It is anticipated that the use of permanent magnets will have several advantages relevant to the CLIC accelerator, including no power draw during normal use, a small power draw when adjusting the field, reduced infrastructure, as there will be no requirement for large power supplies or cooling, and no vibration from water cooling systems or a need to extract excess heat. However, as the skilled reader will appreciate, movement of the permanent magnet material is made against very large forces of magnetic attraction, i.e. the attraction of the permanent magnet material to the opposing pole. Moreover, the movement is required to be very accurate. Indeed, it is envisaged that the required accuracy of the position of the permanent magnet material may be less than 10 microns. Achieving the required accuracy makes known arrangements very expensive.

It is an object of embodiments of the invention to at least mitigate one or more problems associated with known arrangements.

SUMMARY OF THE INVENTION

According to an aspect of the invention, there is provided a mechanism for adjusting the field of a multipole magnet, the mechanism comprising: at least one support; and a leaf spring deformable between first and second states, wherein in the first state the leaf spring and the at least one support are not in contact with one another so that the leaf spring exhibits a first load-deformation response and in the second state the leaf spring and the at least one support are in contact with one another so that the leaf spring exhibits a second load-deformation response. The first load deformation response and the second load-deformation response are distinct from one another.
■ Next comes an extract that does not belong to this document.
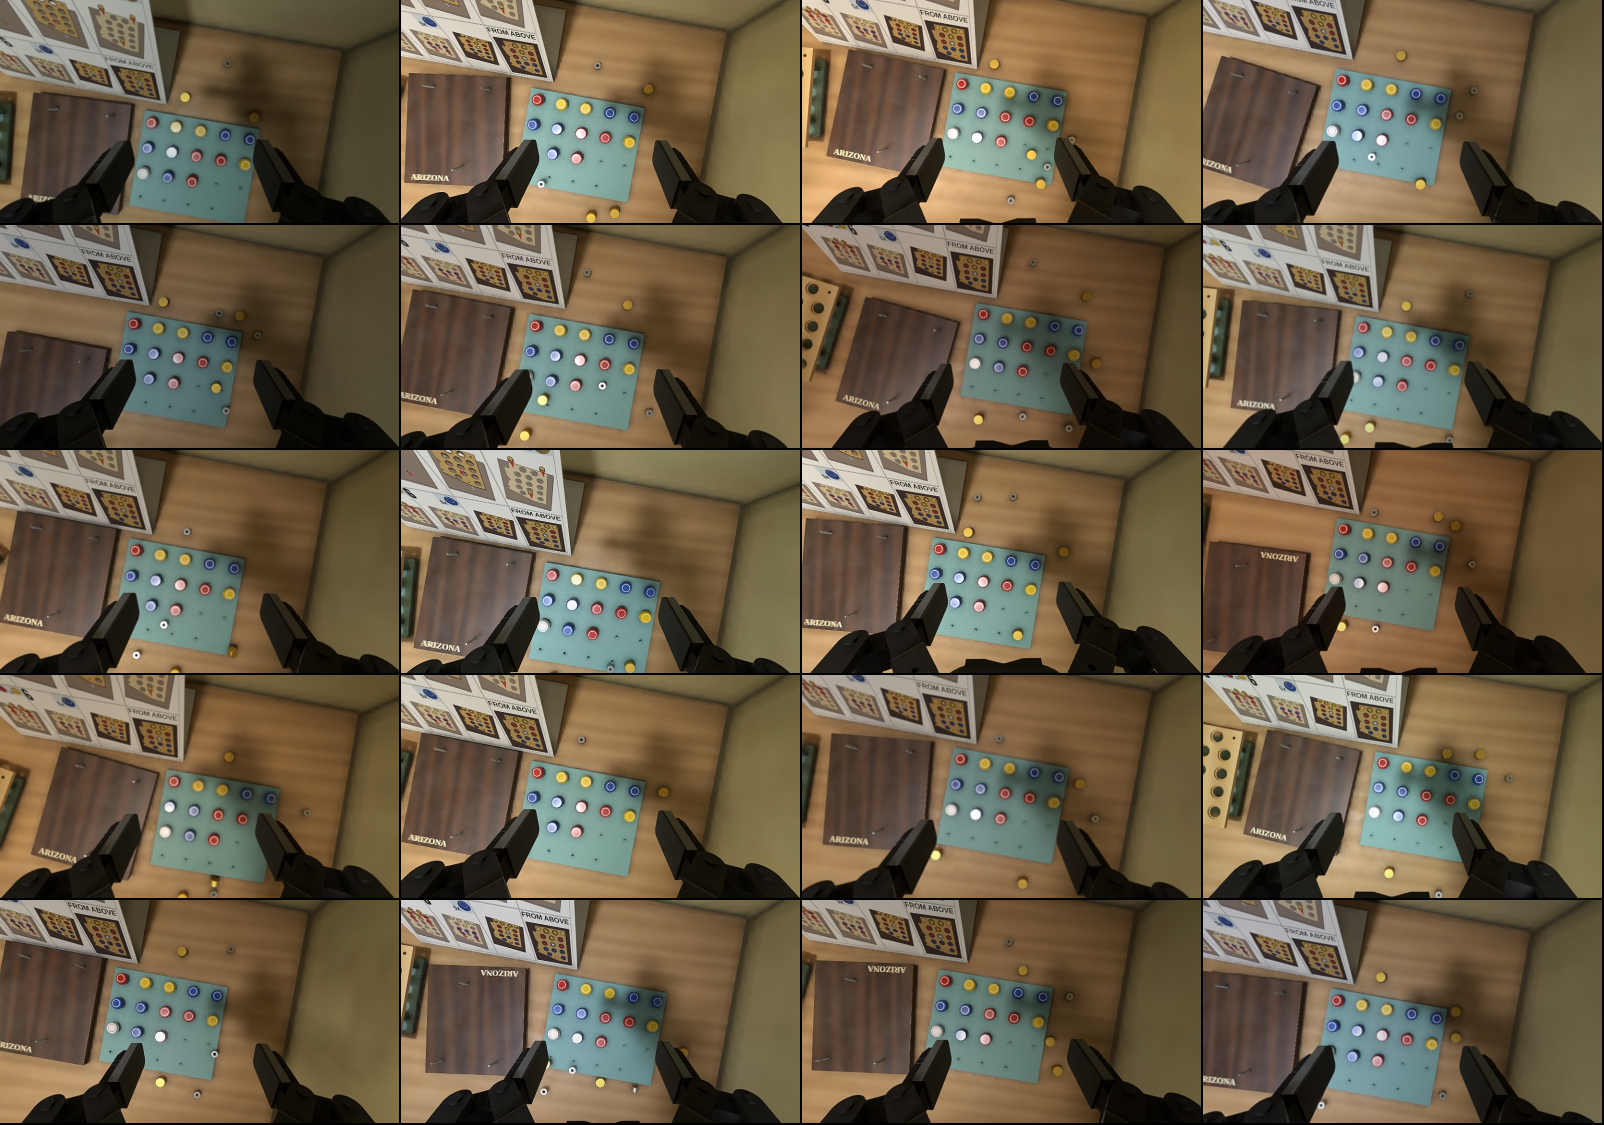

The at least one support inhibits the deflection of the leaf spring, effectively increasing the stiffness thereof. The invention produces a step change in the load-deformation response of the leaf spring, between the first and the second load-deformation responses.

The invention may counterbalance the attractive forces against which the permanent magnet material is moved, so that such movement requires less force. Consequently, the above-mentioned high level of accuracy required may be obtained with simpler and easier to manufacture components, providing a cost reduction in the manufacture of mechanisms for adjusting the field of a multipole magnet. Optionally, the first load-deformation response may be substantially, or at least approximately, linear. Additionally, or alternatively, the second load-deformation response may be substantially, or at least approximately, exponential.

In certain embodiments, the leaf spring may comprise at least one first region of reduced thickness, relative to the remainder of the leaf spring. The first region may in part determine the first load-deformation response. The first region may at least substantially determine the first load-deformation response. In certain embodiments, the leaf spring may comprise at least one second region of increased thickness, relative to the remainder of the leaf spring. The second region may in part determine the second load-deformation response. The second region may at least substantially determine the second load-deformation response.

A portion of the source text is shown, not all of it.